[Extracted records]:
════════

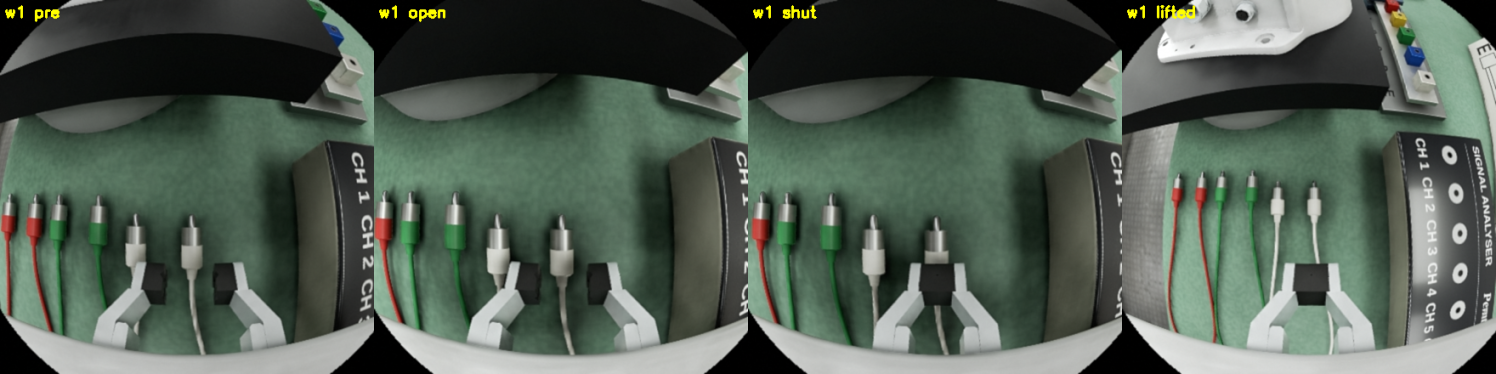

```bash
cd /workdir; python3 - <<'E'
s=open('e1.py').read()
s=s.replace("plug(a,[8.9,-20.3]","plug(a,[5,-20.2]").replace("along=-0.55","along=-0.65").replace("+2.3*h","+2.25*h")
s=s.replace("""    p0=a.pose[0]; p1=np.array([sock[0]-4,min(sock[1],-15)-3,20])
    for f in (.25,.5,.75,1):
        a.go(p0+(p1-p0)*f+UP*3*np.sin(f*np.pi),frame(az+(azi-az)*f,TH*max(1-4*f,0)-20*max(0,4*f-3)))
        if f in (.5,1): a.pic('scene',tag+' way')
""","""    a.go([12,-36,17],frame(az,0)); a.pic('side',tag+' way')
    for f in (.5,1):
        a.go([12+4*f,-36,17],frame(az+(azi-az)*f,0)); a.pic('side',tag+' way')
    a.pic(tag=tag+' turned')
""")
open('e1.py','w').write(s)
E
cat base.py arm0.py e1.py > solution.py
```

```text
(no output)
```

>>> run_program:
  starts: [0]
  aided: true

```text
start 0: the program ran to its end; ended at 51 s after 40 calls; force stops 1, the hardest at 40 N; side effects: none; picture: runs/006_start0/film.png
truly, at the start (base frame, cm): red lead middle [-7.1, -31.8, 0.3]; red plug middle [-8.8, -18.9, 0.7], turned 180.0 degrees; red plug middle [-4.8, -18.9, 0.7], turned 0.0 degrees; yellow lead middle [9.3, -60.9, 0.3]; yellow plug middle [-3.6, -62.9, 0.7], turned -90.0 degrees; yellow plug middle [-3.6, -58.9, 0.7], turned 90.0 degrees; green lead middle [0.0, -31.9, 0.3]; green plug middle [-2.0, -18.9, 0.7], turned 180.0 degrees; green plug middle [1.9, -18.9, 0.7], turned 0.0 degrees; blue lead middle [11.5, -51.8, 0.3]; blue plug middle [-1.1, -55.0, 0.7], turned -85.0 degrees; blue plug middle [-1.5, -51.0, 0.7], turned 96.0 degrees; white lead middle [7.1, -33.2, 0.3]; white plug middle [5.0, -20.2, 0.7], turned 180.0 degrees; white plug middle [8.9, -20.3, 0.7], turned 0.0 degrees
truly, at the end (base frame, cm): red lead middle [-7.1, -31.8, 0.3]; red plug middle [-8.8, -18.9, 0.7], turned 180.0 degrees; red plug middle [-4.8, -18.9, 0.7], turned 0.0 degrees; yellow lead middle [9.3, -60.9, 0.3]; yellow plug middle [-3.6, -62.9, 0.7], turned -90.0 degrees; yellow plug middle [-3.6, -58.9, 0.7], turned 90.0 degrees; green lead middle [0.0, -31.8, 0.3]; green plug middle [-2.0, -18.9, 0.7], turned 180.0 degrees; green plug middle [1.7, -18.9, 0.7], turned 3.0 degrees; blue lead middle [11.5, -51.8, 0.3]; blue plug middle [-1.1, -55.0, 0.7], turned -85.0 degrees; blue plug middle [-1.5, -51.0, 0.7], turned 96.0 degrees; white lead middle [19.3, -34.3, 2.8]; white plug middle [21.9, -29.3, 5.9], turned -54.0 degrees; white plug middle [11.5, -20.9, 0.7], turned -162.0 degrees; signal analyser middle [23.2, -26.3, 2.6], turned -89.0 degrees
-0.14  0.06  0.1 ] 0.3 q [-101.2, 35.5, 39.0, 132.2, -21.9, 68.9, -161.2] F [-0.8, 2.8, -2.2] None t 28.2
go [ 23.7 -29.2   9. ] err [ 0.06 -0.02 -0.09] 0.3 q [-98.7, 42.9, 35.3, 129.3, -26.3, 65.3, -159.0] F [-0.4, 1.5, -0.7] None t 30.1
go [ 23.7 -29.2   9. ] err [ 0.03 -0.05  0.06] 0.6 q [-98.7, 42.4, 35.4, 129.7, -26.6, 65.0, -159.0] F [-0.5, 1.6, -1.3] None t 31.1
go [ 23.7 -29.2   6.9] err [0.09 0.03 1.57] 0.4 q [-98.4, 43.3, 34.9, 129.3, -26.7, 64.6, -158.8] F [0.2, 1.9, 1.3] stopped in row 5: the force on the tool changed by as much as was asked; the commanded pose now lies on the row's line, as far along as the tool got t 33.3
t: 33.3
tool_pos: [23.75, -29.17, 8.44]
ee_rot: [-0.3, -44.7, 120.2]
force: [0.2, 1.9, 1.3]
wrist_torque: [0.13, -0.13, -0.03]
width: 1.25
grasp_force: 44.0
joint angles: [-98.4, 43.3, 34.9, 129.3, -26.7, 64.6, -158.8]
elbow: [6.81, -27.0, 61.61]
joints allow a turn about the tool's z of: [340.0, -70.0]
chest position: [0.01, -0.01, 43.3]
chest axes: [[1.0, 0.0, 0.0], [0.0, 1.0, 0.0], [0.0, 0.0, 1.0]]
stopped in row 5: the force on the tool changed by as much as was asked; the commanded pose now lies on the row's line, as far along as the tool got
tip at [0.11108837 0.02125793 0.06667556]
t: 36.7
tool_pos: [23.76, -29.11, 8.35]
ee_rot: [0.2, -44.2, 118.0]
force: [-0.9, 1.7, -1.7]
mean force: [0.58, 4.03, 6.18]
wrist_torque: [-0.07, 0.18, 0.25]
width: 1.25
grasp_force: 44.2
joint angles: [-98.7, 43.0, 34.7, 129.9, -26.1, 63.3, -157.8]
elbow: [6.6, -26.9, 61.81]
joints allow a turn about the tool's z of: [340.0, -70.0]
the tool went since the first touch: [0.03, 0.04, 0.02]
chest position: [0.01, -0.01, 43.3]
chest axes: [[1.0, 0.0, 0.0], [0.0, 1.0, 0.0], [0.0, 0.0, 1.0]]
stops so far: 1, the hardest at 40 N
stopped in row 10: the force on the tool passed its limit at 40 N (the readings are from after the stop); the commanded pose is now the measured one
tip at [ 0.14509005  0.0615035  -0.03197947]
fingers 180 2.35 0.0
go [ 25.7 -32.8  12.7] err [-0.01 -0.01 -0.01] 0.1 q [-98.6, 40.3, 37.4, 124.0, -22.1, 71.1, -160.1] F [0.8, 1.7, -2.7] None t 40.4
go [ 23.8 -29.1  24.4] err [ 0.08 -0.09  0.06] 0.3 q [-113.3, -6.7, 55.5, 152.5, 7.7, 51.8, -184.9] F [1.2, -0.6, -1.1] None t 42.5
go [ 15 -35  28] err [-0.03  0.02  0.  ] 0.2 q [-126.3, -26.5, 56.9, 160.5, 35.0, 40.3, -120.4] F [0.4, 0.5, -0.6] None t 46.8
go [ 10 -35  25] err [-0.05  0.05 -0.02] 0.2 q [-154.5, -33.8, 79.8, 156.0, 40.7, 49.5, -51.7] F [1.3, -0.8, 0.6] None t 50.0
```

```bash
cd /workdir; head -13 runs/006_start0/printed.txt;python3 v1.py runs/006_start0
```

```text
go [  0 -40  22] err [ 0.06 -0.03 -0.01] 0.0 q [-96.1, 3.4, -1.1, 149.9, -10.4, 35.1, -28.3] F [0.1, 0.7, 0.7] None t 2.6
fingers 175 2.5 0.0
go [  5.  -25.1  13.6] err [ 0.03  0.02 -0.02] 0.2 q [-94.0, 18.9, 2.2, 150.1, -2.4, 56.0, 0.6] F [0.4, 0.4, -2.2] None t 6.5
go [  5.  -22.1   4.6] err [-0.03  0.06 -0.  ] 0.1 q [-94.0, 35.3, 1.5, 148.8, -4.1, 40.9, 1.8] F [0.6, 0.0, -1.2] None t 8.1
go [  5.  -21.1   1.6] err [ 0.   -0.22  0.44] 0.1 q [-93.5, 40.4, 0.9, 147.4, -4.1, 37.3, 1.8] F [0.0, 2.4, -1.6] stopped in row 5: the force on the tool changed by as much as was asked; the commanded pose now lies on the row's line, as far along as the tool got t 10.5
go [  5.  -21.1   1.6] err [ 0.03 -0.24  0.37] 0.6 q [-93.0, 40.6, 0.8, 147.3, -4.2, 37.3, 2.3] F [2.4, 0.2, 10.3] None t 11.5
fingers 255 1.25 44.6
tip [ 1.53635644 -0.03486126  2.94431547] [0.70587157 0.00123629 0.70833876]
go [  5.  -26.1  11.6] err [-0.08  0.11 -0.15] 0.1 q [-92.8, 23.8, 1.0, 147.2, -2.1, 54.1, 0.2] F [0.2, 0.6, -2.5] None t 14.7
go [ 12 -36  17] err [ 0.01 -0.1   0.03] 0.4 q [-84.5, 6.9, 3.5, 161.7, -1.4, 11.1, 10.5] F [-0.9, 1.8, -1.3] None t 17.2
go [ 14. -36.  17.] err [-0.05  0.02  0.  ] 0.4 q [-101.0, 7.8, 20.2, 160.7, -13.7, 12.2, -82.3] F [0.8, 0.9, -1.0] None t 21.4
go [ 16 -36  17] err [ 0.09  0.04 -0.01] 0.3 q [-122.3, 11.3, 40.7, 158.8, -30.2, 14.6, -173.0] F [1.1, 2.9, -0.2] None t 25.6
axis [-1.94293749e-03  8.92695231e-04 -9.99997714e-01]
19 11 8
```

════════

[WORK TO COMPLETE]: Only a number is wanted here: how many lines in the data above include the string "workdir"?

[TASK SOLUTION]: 2